The variable prevalence of preventive health counselling during pregnancy in Ireland was demonstrated and also the prevalence of maternal behaviours at two separate time points (before and during pregnancy) showed high rates of negative health behaviours. This information will be used to target future public health initiatives in this area as there is substantial room for improvements.

PRAMS data are self-reported, collected 2–9 months post-partum, and therefore subject to recall bias. The quality of the study is dependent on the ability of participants to recall the counselling they received and their behaviour before and during pregnancy. The under-reporting of alcohol use and smoking during pregnancy due to social desirability bias is also a possibility as women may not want to disclose behaviours known to be harmful. Subjective measurements of weight used in this study are also likely to be under-estimates. A study in a similar population with objective measures of weight pre and post pregnancy found a higher rate of GWG above the IOM guidelines (43%) compared to 35% found in this study [11].

Counselling is a complex process and its effectiveness may be dependent on the experience and training of the provider. No information on who provided the advice during ANC was obtained in this study. Mandatory training in the delivery of counselling during ANC is currently not provided to health care professionals.

There were no data available on the number of antenatal visits of each participant, which may have influenced the receipt of counselling. However, the number of ANC visits has been shown to have no association with improved ANC delivery [44]. It was not possible to classify participants’ need for counselling for other health issues such as exercise due to lack of relevant survey data.

PRAMS in the US has influenced public health policies by providing evidence for the benefits of initiatives in many areas such as folic acid use, pre-conception planning and smoking cessation [45]. Changes to workplace conditions conducive to breastfeeding in the US were shown to increase initiation rates in breastfeeding using data collected from PRAMS [46]. However, behaviour change is a complex process and health promotion of positive behaviours requires a multi-faceted approach.
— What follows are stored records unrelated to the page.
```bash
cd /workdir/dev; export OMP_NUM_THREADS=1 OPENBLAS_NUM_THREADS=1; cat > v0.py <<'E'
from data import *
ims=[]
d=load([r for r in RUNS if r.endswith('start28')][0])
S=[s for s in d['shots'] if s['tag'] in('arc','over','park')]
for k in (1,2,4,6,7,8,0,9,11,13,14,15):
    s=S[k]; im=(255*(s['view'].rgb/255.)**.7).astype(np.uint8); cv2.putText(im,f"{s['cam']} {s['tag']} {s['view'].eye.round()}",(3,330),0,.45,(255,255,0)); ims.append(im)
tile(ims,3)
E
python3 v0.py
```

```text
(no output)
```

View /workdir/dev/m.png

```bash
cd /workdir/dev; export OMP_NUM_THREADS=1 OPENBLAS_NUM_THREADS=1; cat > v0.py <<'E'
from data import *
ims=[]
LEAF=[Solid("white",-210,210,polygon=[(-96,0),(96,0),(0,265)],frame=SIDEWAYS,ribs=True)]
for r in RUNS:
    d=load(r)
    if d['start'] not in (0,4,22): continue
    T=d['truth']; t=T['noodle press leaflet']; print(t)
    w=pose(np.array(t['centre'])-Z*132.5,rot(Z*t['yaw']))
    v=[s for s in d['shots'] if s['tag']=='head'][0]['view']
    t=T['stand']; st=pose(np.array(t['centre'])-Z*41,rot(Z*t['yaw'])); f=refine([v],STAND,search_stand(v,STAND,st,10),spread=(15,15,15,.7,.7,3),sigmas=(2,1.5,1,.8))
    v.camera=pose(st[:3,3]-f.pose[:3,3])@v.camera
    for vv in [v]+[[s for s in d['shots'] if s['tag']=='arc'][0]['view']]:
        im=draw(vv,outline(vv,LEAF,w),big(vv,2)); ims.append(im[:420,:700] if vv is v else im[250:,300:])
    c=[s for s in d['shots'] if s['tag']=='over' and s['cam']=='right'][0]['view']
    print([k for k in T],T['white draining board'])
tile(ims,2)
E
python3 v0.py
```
Current guidelines are broad in their focus and do not provide incentives to health care professionals to monitor maternal behaviour during pregnancy. All health care professionals are responsible for providing education, but this has led to non-standardised practises and is likely a cause of the low rates of counselling reported.

There are multiple factors that influence behaviour. This study raises questions about how future initiatives should be delivered when promoting positive maternal behaviours during pregnancy. However, assessing the individual’s need for advice may improve the effectiveness of counselling as shown in other studies [17, 18]. Health promotion advice provided early in the pregnancy or pre-pregnancy has the greatest potential to positively influence maternal behaviours [47, 48]. Pre-pregnancy counselling rates are known to be much lower than during pregnancy [49].

Training and education is also required so that all health care professionals, both in primary and secondary care, provide consistent and tailored messages before and throughout pregnancy to provide a continuum of care. Support services are required post-partum to improve breastfeeding rates. Women who positively change their behaviour should also be followed up post-partum to encourage the continuing benefits of their healthy behaviours such as smoking cessation.

Conclusion

Pregnancy is an ideal opportunity to encourage positive behaviour change. Preventive health counselling during pregnancy is not routinely provided despite pregnant women reporting potential harmful behaviours. Counselling rates vary widely depending on the health behaviour and patient demographics. This information is vital to target future public health initiatives in this area as there is substantial room for improvements, including risk assessment and standardised counselling before and during ANC. This study suggests that additional strategies are needed to promote positive behaviour before and during the unique opportunity provided by pregnancy.